Back in 1915, Einstein published his General Theory of Relativity. And while he didn’t realize it, those equations predicted the existence of extremely dense, enormously massive objects with gravity so intense that not even light could escape. You know, black holes.
But even Einstein, the guy who completely reinvented our notion of space and time, never actually thought such an extreme object was physically possible. It took decades of both theoretical and observational research to show this phenomenon isn’t just possible, it’s common. And this year, the 2020 Nobel Prize in Physics was awarded to three scientists who helped us understand black holes and the massive role they play in our universe.
One half of the prize went to the physicist Sir Roger Penrose, whose theoretical work proved that black holes were a natural consequence of Einstein’s theory. See, Einstein’s general relativity united space and time in a single fabric called spacetime that gets warped by mass. And what we know of as gravity is just a manifestation of that warping.

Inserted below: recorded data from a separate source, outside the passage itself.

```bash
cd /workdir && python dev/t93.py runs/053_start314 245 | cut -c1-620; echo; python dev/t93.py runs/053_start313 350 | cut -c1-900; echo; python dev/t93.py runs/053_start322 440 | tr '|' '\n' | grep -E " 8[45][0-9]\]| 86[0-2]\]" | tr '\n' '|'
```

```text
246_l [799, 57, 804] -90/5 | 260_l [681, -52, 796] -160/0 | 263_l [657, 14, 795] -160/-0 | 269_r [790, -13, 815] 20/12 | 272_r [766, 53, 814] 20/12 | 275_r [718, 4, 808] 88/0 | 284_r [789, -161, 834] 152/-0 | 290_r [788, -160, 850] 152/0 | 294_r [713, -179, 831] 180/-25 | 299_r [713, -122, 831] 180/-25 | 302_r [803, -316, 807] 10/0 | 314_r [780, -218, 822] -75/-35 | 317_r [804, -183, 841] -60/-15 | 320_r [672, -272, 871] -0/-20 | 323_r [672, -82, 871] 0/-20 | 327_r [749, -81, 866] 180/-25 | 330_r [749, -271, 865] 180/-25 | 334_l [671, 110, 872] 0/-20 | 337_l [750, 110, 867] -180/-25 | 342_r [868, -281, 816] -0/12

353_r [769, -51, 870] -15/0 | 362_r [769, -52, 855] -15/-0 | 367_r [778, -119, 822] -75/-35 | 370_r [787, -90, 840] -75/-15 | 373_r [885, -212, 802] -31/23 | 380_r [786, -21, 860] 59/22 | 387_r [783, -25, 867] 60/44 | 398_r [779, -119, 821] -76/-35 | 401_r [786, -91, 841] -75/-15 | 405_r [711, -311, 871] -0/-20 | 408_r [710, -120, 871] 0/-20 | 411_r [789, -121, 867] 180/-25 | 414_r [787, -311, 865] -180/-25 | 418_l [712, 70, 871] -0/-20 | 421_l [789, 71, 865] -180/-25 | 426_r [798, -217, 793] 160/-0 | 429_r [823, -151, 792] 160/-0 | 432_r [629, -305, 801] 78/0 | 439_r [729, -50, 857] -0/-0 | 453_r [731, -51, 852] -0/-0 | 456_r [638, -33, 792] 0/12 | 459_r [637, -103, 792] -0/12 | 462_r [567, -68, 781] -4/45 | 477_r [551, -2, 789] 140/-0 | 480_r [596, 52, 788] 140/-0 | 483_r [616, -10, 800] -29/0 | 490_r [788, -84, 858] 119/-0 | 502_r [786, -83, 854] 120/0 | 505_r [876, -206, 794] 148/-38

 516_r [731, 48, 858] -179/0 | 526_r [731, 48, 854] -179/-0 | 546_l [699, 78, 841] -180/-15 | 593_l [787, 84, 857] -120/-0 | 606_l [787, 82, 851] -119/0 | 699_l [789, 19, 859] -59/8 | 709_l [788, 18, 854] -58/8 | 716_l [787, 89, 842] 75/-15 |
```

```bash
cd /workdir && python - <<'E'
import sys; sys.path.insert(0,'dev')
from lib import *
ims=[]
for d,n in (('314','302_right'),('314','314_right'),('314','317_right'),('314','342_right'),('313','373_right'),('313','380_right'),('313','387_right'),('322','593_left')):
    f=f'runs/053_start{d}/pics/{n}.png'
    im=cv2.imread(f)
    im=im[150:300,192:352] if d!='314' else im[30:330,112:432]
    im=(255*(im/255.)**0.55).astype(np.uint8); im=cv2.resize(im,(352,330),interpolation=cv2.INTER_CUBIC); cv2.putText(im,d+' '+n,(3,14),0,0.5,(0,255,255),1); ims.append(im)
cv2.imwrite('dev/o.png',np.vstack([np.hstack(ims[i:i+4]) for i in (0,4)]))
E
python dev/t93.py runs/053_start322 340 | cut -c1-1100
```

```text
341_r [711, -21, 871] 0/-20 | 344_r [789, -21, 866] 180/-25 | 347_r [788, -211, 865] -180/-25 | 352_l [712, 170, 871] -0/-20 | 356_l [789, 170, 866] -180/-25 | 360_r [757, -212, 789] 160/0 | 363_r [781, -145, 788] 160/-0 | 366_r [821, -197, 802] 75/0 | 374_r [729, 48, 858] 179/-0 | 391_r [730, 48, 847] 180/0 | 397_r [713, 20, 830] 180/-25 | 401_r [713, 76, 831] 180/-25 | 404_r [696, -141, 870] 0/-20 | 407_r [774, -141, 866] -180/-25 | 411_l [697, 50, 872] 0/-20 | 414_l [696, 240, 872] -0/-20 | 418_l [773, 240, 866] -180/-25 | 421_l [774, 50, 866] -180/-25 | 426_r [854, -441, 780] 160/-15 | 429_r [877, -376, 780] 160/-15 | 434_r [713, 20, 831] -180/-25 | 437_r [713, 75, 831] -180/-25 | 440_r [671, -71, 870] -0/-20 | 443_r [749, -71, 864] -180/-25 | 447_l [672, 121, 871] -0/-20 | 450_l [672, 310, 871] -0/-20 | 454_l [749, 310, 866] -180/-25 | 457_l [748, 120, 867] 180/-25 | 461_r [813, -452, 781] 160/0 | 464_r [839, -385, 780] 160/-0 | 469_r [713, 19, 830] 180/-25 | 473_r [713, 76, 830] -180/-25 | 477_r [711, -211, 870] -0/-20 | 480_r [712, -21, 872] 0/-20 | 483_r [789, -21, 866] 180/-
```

Like, the Sun doesn’t pull on the Earth—the Earth just naturally travels along the curves that the Sun’s gravity creates in spacetime. That was the basis of Einstein’s work. But soon, other physicists started realizing his equations had some funky consequences.
Like, they implied that a dense enough object would deform spacetime so much that anything within a certain distance would have to travel faster than the speed of light to get away. And since nothing can go faster than the speed of light, that meant nothing could get back out. In other words, the region would look like a three-dimensional hole of blackness in space. Still, Einstein and other physicists figured this extreme phenomenon could only happen in a mathematically ideal situation, where there was a perfectly smooth, symmetrical sphere of matter.
So they didn’t actually expect to find these things out in space. That’s where Penrose came in. In the mid-1960s, he used a mathematical proof to show black holes really could form in an imperfect universe.
To demonstrate this, he invented a principle called a trapped surface. It’s like a bubble in spacetime where the fabric is so warped from gravity that space and time essentially swap roles. As a result, moving backward in space to escape the pull of gravity becomes as impossible as it would be for you or me to go backward in time.
Instead, everything that enters the surface inevitably moves toward one central spot inside of it. Eventually, all the matter and even the light inside condense into a singular single point of infinite density, where all the laws of nature as we understand them break down. And Penrose found that you don’t need ideal circumstances to get a trapped surface: .
Once you have enough matter trapped within a given volume, if there’s not enough pressure to counteract the gravity, it will inevitably collapse. In fact, this was the general outcome of Einstein’s equations. So black holes were almost certainly out there.
It was only a matter of finding them. And soon after, astronomers started doing just that. The second part of the Nobel Prize was split between the astronomers Andrea Ghez and Reinhard .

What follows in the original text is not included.